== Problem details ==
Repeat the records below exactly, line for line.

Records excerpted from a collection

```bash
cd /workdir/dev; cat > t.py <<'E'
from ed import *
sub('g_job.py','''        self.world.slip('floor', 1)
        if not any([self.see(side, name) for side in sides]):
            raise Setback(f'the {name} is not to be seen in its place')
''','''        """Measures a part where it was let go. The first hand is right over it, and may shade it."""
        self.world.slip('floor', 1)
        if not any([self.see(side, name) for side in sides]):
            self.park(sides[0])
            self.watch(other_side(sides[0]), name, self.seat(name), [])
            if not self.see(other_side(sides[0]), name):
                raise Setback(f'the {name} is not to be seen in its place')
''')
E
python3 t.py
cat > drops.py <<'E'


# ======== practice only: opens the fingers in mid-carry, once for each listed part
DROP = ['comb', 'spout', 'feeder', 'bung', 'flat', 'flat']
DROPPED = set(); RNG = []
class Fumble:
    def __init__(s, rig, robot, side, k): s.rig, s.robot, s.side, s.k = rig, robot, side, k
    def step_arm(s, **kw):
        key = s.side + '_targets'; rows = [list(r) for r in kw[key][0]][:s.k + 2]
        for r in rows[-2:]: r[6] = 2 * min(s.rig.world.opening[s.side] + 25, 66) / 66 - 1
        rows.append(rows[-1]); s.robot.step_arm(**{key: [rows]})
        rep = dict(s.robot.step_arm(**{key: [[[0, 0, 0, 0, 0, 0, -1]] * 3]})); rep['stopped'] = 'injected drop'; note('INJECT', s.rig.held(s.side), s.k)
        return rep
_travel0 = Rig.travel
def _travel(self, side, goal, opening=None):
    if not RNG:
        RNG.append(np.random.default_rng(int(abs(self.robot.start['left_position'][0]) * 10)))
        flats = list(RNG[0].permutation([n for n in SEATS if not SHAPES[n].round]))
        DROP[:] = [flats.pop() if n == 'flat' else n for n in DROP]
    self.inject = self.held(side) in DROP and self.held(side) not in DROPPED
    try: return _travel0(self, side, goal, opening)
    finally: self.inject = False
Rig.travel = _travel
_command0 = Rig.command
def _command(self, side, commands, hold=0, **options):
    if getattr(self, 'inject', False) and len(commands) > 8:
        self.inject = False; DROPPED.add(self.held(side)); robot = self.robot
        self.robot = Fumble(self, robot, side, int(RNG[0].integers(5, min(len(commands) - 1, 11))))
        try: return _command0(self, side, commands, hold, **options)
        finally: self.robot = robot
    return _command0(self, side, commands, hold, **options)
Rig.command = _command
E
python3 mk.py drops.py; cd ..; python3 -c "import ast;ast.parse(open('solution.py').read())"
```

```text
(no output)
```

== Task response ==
```bash
cd /workdir/dev; cat > t.py <<'E'
from ed import *
sub('g_job.py','''        self.world.slip('floor', 1)
        if not any([self.see(side, name) for side in sides]):
            raise Setback(f'the {name} is not to be seen in its place')
''','''        """Measures a part where it was let go. The first hand is right over it, and may shade it."""
        self.world.slip('floor', 1)
        if not any([self.see(side, name) for side in sides]):
            self.park(sides[0])
            self.watch(other_side(sides[0]), name, self.seat(name), [])
            if not self.see(other_side(sides[0]), name):
                raise Setback(f'the {name} is not to be seen in its place')
''')
E
python3 t.py
cat > drops.py <<'E'


# ======== practice only: opens the fingers in mid-carry, once for each listed part
DROP = ['comb', 'spout', 'feeder', 'bung', 'flat', 'flat']
DROPPED = set(); RNG = []
class Fumble:
    def __init__(s, rig, robot, side, k): s.rig, s.robot, s.side, s.k = rig, robot, side, k
    def step_arm(s, **kw):
        key = s.side + '_targets'; rows = [list(r) for r in kw[key][0]][:s.k + 2]
        for r in rows[-2:]: r[6] = 2 * min(s.rig.world.opening[s.side] + 25, 66) / 66 - 1
        rows.append(rows[-1]); s.robot.step_arm(**{key: [rows]})
        rep = dict(s.robot.step_arm(**{key: [[[0, 0, 0, 0, 0, 0, -1]] * 3]})); rep['stopped'] = 'injected drop'; note('INJECT', s.rig.held(s.side), s.k)
        return rep
_travel0 = Rig.travel
def _travel(self, side, goal, opening=None):
    if not RNG:
        RNG.append(np.random.default_rng(int(abs(self.robot.start['left_position'][0]) * 10)))
        flats = list(RNG[0].permutation([n for n in SEATS if not SHAPES[n].round]))
        DROP[:] = [flats.pop() if n == 'flat' else n for n in DROP]
    self.inject = self.held(side) in DROP and self.held(side) not in DROPPED
    try: return _travel0(self, side, goal, opening)
    finally: self.inject = False
Rig.travel = _travel
_command0 = Rig.command
def _command(self, side, commands, hold=0, **options):
    if getattr(self, 'inject', False) and len(commands) > 8:
        self.inject = False; DROPPED.add(self.held(side)); robot = self.robot
        self.robot = Fumble(self, robot, side, int(RNG[0].integers(5, min(len(commands) - 1, 11))))
        try: return _command0(self, side, commands, hold, **options)
        finally: self.robot = robot
    return _command0(self, side, commands, hold, **options)
Rig.command = _command
E
python3 mk.py drops.py; cd ..; python3 -c "import ast;ast.parse(open('solution.py').read())"
```

```text
(no output)
```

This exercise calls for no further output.